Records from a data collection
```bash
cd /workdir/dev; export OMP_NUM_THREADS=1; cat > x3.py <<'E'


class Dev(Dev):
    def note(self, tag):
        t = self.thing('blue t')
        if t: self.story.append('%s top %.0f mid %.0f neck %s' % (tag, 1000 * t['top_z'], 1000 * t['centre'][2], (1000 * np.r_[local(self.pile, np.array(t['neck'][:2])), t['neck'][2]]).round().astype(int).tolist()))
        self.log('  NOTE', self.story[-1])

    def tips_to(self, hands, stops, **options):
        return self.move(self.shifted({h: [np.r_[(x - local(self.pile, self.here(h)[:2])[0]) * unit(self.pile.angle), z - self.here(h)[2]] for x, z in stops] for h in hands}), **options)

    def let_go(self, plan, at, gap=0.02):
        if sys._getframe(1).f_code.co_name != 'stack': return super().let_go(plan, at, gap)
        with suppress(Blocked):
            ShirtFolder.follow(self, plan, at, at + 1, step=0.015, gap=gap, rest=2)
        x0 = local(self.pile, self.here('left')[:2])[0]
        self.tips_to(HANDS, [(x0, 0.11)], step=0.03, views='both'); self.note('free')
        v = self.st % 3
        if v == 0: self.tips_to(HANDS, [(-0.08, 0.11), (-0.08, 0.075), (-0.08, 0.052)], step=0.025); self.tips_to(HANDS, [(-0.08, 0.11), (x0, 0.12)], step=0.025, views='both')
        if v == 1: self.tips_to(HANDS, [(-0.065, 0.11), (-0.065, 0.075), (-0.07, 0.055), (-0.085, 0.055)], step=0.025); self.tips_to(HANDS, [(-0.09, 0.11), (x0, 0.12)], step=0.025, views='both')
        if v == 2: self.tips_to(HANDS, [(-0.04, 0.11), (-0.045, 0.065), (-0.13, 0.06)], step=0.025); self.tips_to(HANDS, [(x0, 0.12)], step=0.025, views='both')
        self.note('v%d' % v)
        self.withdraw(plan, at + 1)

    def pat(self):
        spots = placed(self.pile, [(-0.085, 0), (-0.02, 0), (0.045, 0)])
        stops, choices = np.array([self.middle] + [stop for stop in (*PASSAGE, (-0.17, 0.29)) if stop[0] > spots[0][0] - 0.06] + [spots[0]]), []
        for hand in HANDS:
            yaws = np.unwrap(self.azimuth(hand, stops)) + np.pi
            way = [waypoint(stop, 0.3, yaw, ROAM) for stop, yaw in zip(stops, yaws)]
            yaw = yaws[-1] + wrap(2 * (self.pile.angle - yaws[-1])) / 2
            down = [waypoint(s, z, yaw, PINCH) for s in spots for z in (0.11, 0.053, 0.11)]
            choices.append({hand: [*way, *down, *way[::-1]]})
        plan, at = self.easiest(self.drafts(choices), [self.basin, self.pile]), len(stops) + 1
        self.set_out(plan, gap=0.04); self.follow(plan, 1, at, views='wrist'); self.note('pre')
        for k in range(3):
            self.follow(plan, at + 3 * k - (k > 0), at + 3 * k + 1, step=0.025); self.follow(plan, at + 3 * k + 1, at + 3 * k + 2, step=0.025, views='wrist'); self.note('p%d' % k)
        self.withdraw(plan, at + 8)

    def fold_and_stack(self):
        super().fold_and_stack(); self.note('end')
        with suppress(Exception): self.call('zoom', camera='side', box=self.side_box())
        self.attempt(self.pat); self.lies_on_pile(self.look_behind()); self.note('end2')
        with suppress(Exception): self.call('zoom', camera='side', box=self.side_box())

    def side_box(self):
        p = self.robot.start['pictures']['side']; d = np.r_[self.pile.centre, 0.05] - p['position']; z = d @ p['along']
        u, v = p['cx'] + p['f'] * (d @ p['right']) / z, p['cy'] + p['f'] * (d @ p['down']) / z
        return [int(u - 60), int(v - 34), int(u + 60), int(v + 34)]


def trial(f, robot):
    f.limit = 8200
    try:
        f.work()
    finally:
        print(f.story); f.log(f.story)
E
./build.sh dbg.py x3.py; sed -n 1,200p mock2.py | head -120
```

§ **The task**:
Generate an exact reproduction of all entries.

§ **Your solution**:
```bash
cd /workdir/dev; export OMP_NUM_THREADS=1; cat > x3.py <<'E'


class Dev(Dev):
    def note(self, tag):
        t = self.thing('blue t')
        if t: self.story.append('%s top %.0f mid %.0f neck %s' % (tag, 1000 * t['top_z'], 1000 * t['centre'][2], (1000 * np.r_[local(self.pile, np.array(t['neck'][:2])), t['neck'][2]]).round().astype(int).tolist()))
        self.log('  NOTE', self.story[-1])

    def tips_to(self, hands, stops, **options):
        return self.move(self.shifted({h: [np.r_[(x - local(self.pile, self.here(h)[:2])[0]) * unit(self.pile.angle), z - self.here(h)[2]] for x, z in stops] for h in hands}), **options)

    def let_go(self, plan, at, gap=0.02):
        if sys._getframe(1).f_code.co_name != 'stack': return super().let_go(plan, at, gap)
        with suppress(Blocked):
            ShirtFolder.follow(self, plan, at, at + 1, step=0.015, gap=gap, rest=2)
        x0 = local(self.pile, self.here('left')[:2])[0]
        self.tips_to(HANDS, [(x0, 0.11)], step=0.03, views='both'); self.note('free')
        v = self.st % 3
        if v == 0: self.tips_to(HANDS, [(-0.08, 0.11), (-0.08, 0.075), (-0.08, 0.052)], step=0.025); self.tips_to(HANDS, [(-0.08, 0.11), (x0, 0.12)], step=0.025, views='both')
        if v == 1: self.tips_to(HANDS, [(-0.065, 0.11), (-0.065, 0.075), (-0.07, 0.055), (-0.085, 0.055)], step=0.025); self.tips_to(HANDS, [(-0.09, 0.11), (x0, 0.12)], step=0.025, views='both')
        if v == 2: self.tips_to(HANDS, [(-0.04, 0.11), (-0.045, 0.065), (-0.13, 0.06)], step=0.025); self.tips_to(HANDS, [(x0, 0.12)], step=0.025, views='both')
        self.note('v%d' % v)
        self.withdraw(plan, at + 1)

    def pat(self):
        spots = placed(self.pile, [(-0.085, 0), (-0.02, 0), (0.045, 0)])
        stops, choices = np.array([self.middle] + [stop for stop in (*PASSAGE, (-0.17, 0.29)) if stop[0] > spots[0][0] - 0.06] + [spots[0]]), []
        for hand in HANDS:
            yaws = np.unwrap(self.azimuth(hand, stops)) + np.pi
            way = [waypoint(stop, 0.3, yaw, ROAM) for stop, yaw in zip(stops, yaws)]
            yaw = yaws[-1] + wrap(2 * (self.pile.angle - yaws[-1])) / 2
            down = [waypoint(s, z, yaw, PINCH) for s in spots for z in (0.11, 0.053, 0.11)]
            choices.append({hand: [*way, *down, *way[::-1]]})
        plan, at = self.easiest(self.drafts(choices), [self.basin, self.pile]), len(stops) + 1
        self.set_out(plan, gap=0.04); self.follow(plan, 1, at, views='wrist'); self.note('pre')
        for k in range(3):
            self.follow(plan, at + 3 * k - (k > 0), at + 3 * k + 1, step=0.025); self.follow(plan, at + 3 * k + 1, at + 3 * k + 2, step=0.025, views='wrist'); self.note('p%d' % k)
        self.withdraw(plan, at + 8)

    def fold_and_stack(self):
        super().fold_and_stack(); self.note('end')
        with suppress(Exception): self.call('zoom', camera='side', box=self.side_box())
        self.attempt(self.pat); self.lies_on_pile(self.look_behind()); self.note('end2')
        with suppress(Exception): self.call('zoom', camera='side', box=self.side_box())

    def side_box(self):
        p = self.robot.start['pictures']['side']; d = np.r_[self.pile.centre, 0.05] - p['position']; z = d @ p['along']
        u, v = p['cx'] + p['f'] * (d @ p['right']) / z, p['cy'] + p['f'] * (d @ p['down']) / z
        return [int(u - 60), int(v - 34), int(u + 60), int(v + 34)]


def trial(f, robot):
    f.limit = 8200
    try:
        f.work()
    finally:
        print(f.story); f.log(f.story)
E
./build.sh dbg.py x3.py; sed -n 1,200p mock2.py | head -120
```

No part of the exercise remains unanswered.